Sie wich vor ihm zurück auf den Balkon hinaus, aber er folgte ihr, seine breiten Schultern in dem Sakko füllten den freien Raum der Schiebetür aus. Sharon spürte, wie sich das Balkongeländer hart gegen ihre Wirbelsäule drückte. Weit, weit unten, im hektischen Strom des Verkehrs tuteten Autohupen und kreischten Motoren.

„Du kriegst mich nicht, um sie zu bekommen“, sagte sie zu ihm, ihr Atem kam keuchend über die Lippen.

Sie sah nicht über das Geländer. Sie hielt ihren Blick fest auf die glühenden Kohlen gerichtet, die das Monster vor ihr anstelle von Augen hatte. Und zog etwas Befriedigung daraus, dass er aufbrüllte, hastig nach ihr packte ... und zu spät kam.

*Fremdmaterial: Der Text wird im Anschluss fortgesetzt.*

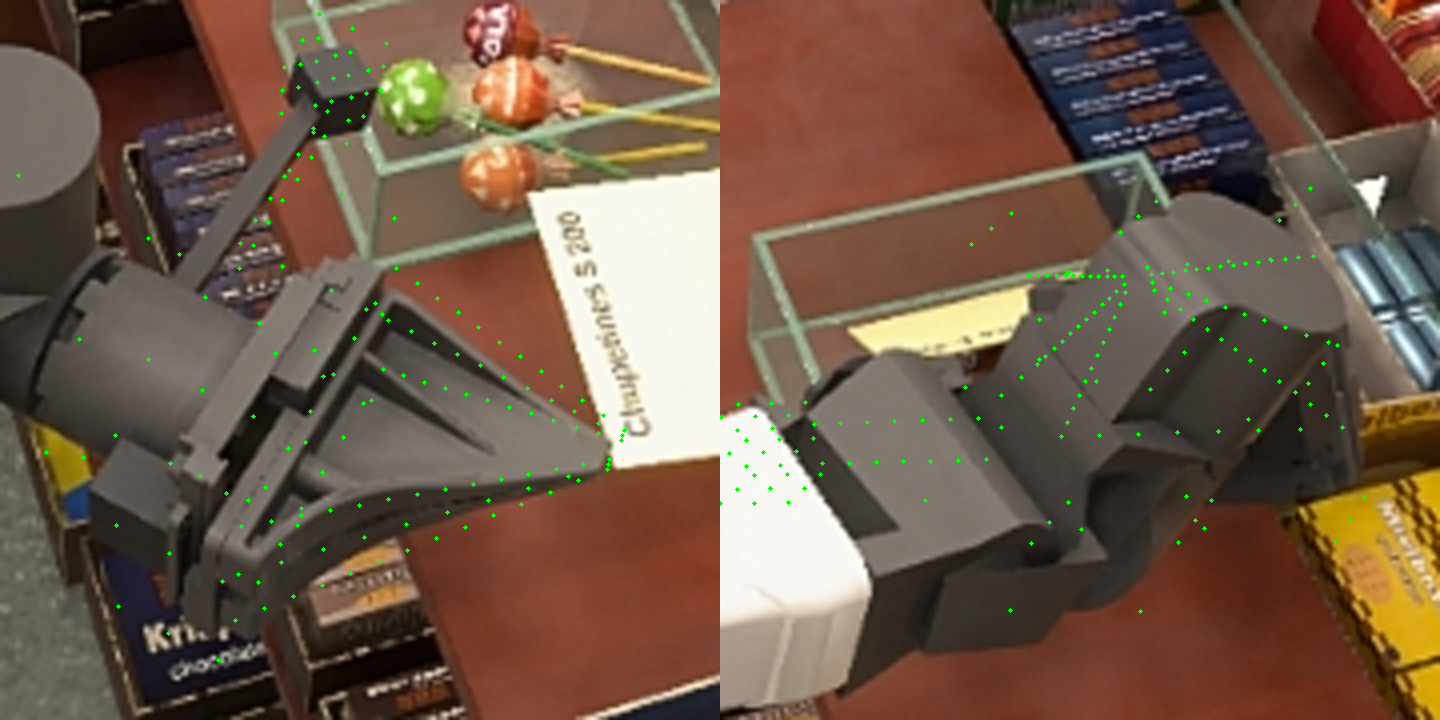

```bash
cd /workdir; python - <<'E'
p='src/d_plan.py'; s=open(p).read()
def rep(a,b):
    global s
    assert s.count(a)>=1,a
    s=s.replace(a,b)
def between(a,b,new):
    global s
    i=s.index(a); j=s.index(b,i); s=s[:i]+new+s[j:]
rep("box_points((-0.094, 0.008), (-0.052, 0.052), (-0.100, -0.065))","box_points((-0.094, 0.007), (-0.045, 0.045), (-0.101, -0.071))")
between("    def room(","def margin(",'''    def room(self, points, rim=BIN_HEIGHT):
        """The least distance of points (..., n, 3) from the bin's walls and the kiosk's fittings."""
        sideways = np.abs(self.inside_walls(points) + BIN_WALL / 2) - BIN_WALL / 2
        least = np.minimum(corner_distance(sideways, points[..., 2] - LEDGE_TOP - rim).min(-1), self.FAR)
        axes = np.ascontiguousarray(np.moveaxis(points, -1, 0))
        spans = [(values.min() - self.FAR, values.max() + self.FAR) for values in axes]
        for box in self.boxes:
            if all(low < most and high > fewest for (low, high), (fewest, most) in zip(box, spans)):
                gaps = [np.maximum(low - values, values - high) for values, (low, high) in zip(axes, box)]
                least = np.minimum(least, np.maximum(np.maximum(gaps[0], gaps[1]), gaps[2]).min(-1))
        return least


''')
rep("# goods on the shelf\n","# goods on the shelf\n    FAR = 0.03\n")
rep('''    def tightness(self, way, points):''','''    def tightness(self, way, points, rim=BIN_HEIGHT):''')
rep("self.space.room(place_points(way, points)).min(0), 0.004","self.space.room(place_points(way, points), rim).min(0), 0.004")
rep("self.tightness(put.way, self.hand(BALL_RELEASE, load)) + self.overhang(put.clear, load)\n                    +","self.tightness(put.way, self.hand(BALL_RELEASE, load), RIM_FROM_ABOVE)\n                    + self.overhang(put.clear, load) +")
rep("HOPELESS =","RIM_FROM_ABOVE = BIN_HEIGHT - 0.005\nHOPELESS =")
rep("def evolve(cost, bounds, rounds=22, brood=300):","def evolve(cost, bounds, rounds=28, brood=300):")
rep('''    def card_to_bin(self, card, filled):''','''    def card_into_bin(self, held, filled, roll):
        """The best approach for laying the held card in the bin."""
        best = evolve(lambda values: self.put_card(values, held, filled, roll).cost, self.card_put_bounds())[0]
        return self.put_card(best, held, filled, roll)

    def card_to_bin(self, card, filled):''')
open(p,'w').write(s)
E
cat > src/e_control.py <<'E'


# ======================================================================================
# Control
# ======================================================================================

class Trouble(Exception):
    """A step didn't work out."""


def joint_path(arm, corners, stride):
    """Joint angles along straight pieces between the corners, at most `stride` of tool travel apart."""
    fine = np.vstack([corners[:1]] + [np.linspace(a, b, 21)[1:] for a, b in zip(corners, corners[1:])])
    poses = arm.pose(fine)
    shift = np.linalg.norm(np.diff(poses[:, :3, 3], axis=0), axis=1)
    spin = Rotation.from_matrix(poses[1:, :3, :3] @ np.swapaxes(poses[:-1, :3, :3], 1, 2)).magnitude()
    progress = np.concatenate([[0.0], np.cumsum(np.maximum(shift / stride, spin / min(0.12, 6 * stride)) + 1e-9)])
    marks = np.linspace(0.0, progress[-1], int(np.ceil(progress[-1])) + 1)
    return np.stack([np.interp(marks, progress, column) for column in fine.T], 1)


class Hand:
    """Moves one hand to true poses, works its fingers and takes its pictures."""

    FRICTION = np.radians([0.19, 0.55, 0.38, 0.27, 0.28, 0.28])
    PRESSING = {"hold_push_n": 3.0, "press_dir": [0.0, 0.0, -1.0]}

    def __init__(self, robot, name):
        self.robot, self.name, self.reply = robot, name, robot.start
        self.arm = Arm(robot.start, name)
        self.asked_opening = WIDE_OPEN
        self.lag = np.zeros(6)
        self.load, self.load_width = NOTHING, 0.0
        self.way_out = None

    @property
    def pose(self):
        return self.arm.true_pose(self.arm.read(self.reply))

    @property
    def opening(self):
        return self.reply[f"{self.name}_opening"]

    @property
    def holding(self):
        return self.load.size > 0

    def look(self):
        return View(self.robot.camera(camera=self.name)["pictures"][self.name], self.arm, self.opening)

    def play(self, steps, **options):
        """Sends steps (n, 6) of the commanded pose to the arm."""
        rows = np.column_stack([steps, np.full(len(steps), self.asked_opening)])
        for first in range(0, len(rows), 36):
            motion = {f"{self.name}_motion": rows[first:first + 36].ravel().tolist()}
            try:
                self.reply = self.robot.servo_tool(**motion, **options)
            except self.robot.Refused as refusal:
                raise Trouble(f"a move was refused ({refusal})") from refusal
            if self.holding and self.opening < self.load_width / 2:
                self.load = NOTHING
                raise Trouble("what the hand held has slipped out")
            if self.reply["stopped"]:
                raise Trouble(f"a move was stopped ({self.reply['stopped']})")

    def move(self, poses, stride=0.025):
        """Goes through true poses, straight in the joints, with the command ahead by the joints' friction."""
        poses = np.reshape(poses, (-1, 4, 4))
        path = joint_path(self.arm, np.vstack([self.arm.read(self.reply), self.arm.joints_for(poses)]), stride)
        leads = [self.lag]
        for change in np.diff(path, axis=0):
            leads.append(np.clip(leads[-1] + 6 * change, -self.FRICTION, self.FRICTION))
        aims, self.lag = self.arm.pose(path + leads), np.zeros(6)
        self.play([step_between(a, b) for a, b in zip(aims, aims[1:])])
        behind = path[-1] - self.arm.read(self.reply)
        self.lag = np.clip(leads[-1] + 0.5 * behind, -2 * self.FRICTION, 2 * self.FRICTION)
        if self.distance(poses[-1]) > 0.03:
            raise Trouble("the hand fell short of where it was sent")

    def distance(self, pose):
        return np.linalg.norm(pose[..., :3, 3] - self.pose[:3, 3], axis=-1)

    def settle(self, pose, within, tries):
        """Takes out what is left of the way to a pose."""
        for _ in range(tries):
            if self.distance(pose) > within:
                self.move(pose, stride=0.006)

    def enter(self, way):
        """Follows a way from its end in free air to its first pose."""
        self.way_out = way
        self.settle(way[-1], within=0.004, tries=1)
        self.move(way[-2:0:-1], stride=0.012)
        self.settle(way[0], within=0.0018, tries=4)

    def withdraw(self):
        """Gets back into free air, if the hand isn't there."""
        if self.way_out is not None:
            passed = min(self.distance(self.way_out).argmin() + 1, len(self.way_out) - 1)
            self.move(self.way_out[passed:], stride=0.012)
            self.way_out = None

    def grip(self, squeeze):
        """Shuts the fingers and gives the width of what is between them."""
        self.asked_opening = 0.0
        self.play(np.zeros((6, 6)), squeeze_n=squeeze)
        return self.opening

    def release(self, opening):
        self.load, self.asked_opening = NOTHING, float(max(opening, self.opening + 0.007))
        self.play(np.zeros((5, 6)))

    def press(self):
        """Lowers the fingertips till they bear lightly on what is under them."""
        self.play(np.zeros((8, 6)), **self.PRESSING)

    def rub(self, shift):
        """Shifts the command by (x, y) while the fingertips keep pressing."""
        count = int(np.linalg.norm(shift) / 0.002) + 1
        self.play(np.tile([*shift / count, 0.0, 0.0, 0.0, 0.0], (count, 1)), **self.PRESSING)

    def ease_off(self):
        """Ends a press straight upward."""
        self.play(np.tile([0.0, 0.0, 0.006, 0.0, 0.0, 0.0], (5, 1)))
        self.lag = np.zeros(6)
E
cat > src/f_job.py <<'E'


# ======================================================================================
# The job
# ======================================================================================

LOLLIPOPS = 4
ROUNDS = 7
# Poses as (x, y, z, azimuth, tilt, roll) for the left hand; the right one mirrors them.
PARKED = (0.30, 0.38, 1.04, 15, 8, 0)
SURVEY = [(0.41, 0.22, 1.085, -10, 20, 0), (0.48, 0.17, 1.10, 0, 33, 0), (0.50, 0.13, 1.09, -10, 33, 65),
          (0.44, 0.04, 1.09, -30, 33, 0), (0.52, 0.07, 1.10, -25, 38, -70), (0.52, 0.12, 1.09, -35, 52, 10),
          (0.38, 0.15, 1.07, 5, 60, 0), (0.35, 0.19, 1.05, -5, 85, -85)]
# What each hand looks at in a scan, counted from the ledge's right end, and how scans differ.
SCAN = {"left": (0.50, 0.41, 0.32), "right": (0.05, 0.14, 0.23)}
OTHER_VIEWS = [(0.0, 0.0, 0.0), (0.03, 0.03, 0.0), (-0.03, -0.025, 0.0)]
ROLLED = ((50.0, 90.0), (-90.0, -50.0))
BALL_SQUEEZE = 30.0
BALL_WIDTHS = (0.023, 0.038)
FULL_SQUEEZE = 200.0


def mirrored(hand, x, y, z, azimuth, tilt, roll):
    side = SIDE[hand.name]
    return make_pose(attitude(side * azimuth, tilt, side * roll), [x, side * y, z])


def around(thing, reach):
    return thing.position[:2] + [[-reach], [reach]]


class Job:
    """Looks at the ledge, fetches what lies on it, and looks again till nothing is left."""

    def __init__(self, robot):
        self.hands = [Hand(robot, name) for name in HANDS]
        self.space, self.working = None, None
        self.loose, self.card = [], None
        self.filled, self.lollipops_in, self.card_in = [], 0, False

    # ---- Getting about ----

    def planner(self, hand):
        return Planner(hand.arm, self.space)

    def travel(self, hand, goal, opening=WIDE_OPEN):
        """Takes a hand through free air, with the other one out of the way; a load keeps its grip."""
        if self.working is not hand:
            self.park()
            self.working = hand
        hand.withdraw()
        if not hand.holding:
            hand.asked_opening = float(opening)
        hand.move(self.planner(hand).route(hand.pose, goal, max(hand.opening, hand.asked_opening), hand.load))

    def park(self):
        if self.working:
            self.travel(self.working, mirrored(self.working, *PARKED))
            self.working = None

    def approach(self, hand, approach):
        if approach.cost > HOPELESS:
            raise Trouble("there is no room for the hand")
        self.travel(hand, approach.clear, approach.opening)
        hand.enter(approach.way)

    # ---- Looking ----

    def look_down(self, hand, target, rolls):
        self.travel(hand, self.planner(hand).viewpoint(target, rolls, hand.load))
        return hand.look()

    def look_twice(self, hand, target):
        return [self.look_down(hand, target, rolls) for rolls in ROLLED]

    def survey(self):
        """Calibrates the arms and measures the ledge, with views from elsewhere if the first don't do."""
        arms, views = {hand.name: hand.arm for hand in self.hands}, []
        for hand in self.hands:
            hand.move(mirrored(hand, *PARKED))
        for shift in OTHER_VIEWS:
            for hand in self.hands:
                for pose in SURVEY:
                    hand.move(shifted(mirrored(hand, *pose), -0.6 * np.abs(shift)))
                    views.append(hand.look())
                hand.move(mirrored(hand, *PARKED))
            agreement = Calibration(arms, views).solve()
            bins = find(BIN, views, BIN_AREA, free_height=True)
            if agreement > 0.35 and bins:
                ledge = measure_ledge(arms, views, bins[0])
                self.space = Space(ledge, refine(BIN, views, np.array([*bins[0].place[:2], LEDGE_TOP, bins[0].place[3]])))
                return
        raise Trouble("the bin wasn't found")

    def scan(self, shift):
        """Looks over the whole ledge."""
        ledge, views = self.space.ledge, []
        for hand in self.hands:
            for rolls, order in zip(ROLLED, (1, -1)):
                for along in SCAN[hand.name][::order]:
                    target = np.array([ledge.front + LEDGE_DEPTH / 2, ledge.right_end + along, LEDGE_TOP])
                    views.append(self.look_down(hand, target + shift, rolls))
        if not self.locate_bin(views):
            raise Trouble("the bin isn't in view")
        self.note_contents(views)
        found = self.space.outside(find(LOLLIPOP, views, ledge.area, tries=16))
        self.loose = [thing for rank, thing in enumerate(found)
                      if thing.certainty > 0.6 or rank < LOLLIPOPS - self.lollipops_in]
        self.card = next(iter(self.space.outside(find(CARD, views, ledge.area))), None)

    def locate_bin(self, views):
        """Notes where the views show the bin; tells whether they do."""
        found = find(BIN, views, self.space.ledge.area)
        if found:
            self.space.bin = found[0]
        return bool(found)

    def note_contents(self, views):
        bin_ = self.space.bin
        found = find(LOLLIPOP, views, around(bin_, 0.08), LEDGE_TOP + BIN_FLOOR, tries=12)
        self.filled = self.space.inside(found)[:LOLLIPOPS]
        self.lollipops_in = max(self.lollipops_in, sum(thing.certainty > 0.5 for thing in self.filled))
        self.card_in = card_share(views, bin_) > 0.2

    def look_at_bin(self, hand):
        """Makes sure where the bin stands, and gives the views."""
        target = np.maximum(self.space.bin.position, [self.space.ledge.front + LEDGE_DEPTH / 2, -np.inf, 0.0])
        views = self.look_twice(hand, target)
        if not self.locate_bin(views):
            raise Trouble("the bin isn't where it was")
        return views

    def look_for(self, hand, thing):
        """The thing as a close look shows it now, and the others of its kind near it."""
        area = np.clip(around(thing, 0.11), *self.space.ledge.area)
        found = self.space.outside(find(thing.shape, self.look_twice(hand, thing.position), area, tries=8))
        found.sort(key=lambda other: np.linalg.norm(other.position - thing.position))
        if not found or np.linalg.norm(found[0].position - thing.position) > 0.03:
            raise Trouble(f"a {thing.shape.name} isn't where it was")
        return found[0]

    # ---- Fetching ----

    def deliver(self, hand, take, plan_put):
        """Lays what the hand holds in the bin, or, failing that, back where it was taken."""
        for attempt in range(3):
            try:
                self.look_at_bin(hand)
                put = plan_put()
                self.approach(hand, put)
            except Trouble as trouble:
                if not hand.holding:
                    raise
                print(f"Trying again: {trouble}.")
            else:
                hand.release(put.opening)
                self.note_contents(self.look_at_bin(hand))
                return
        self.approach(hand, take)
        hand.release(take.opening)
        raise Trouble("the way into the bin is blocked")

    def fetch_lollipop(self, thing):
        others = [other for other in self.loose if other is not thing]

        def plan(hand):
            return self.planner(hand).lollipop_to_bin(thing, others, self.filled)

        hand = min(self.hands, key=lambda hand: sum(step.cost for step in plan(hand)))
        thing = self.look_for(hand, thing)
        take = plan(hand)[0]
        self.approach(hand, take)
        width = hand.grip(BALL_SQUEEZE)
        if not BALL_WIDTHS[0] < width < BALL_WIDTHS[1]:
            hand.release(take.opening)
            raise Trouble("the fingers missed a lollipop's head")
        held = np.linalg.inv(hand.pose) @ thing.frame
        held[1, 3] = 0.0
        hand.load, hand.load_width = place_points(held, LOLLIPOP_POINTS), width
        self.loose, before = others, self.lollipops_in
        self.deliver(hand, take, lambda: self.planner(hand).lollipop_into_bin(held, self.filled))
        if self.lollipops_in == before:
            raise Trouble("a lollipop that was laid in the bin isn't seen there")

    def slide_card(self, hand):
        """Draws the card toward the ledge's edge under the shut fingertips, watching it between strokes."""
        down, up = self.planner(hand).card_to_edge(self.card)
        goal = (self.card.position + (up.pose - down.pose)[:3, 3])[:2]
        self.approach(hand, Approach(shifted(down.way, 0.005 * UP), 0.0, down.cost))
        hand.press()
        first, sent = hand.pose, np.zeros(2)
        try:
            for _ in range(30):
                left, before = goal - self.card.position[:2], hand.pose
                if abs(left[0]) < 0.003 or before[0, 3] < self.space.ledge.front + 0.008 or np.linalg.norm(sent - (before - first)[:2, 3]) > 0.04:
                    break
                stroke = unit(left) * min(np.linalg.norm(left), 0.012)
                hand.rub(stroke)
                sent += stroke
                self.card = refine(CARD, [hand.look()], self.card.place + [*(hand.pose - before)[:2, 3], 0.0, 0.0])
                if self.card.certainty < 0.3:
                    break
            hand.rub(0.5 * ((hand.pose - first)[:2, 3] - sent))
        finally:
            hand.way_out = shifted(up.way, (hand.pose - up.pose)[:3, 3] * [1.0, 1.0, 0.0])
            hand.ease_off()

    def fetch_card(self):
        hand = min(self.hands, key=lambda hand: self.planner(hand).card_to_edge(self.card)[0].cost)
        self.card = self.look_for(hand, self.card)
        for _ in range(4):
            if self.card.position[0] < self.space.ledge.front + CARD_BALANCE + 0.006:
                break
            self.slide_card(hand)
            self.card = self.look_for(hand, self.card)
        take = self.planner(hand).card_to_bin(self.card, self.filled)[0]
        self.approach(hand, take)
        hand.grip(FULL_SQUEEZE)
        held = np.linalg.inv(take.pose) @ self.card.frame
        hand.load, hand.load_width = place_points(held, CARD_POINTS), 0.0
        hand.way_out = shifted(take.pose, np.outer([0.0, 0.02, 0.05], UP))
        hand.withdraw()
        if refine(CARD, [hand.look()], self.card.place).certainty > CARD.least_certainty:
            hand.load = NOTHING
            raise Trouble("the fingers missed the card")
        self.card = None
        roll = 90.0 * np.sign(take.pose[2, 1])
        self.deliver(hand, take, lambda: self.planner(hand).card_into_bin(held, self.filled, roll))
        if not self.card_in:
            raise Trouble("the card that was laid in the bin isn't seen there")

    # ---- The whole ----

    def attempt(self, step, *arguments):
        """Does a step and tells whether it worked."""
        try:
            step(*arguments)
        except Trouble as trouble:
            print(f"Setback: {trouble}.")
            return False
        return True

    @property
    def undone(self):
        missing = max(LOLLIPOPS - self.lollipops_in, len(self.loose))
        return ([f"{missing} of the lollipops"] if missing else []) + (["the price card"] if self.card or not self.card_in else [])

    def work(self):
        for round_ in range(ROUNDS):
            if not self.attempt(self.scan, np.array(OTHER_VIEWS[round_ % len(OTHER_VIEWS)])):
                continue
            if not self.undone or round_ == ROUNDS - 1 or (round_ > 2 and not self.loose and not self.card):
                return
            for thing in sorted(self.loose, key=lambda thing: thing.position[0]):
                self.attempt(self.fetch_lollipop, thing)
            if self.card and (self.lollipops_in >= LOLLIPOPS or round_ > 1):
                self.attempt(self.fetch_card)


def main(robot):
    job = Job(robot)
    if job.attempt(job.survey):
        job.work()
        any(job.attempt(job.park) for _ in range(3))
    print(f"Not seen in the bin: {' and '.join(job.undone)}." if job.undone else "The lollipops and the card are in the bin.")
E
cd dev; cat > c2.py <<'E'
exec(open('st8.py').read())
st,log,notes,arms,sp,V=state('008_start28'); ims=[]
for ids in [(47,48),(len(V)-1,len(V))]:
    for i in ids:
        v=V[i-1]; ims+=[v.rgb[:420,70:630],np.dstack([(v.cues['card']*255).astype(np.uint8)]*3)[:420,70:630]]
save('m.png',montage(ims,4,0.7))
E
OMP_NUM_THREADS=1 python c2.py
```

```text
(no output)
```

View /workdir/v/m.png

Sharon fiel rücklings über das Balkongeländer, hinunter auf den dunklen Asphalt.

 

Der Verkehr vor dem Hochhaus ihrer Mutter staute sich bis zur übernächsten Querstraße. Weiter vorne im Dunkeln blitzten Blaulichter, und die Polizei leitete den Verkehr zu einer anderen Zufahrt auf den Queens Boulevard um. Dylan versuchte, an dem Kleinbus vor ihr vorbeizuspähen und einen Blick auf die Stelle zu erhaschen, wo anscheinend etwas ziemlich Schlimmes passiert war. Gelbes Absperrband riegelte das Straßenstück unter dem Hochhaus ihrer Mom ab.

Dylan trommelte auf dem Lenkrad herum und warf einen Seitenblick auf das mitgebrachte Essen, das allmählich kalt wurde. Sie war später dran, als sie gedacht hatte. Der Besuch in der Stiftung hatte sie fast eine Stunde gekostet, und bei all ihren Anrufen auf der Festnetznummer ihrer Mom war nur der Anrufbeantworter angegangen.

Wahrscheinlich ruhte sie sich gerade aus und fragte sich, was aus ihrer kleinen Feier zum Abendessen geworden war.

Wieder versuchte sie es auf der Festnetznummer, und wieder sprang nur der Anrufbeantworter an. „Scheiße.“

Ein paar Jugendliche kamen auf dem Gehweg vorbeigeschlendert, aus der Richtung des Unglücksorts. Dylan ließ das Fenster herunter.

„Hey, was ist da vorne los? Lassen sie uns bald wieder durch?“

Einer der Jungen schüttelte den Kopf. „So 'ne alte Dame hat 'nen Köpfer von ihrem Balkon gemacht. Die Cops sind da und räumen die Sauerei auf.“

Dylans Magen war plötzlich von Angst erfüllt, schwer wie ein Stein.

„Wisst ihr, von welchem Gebäude?“

„Nö. Eins von den Hochhäusern auf der 108. Straße.“

Oh, verdammt. Oh Herr im Himmel ...

Dylan sprang aus dem Wagen, ohne auch nur den Motor abzustellen. Sie hatte ihr Handy gezückt und wählte die Handynummer ihrer Mutter, während sie im Dauerlauf den Gehweg hinaufrannte, in Richtung des Tumultes bei der Kreuzung, ein paar Häuserblocks vor ihr. Als sie näher kam und sich in die Menge der Schaulustigen drängte, wurden ihre Füße von selbst langsamer.

Sie wusste es.

Sie ... wusste es einfach.

Ihre Mutter war tot.

Aber dann ging ihr Handy los wie die Alarmanlage einer Bank. Sie starrte auf das Display und sah die Handynummer ihrer Mutter auf dem erleuchteten Display.

„Mom!“, schrie sie, als sie abnahm.

Am anderen Ende war Stille.

„Mom? Mom, bist du das?“

Eine schwere Hand fiel auf ihre Schulter herab. Sie warf den Kopf herum und starrte in die grausamen Augen eines Mannes, den sie eben erst auf einem Foto im Büro ihrer Mutter gesehen hatte.

Gordon Fasso hielt das rosarote Handy ihrer Mutter in der Hand. Er lächelte, sodass die Spitzen seiner Fangzähne sichtbar wurden. Als er sprach, spürte Dylan seine tiefe Stimme in ihren Ohren und ihrer Handfläche vibrieren, als seine Worte durch das Handy ihrer Mutter in ihr eigenes drangen.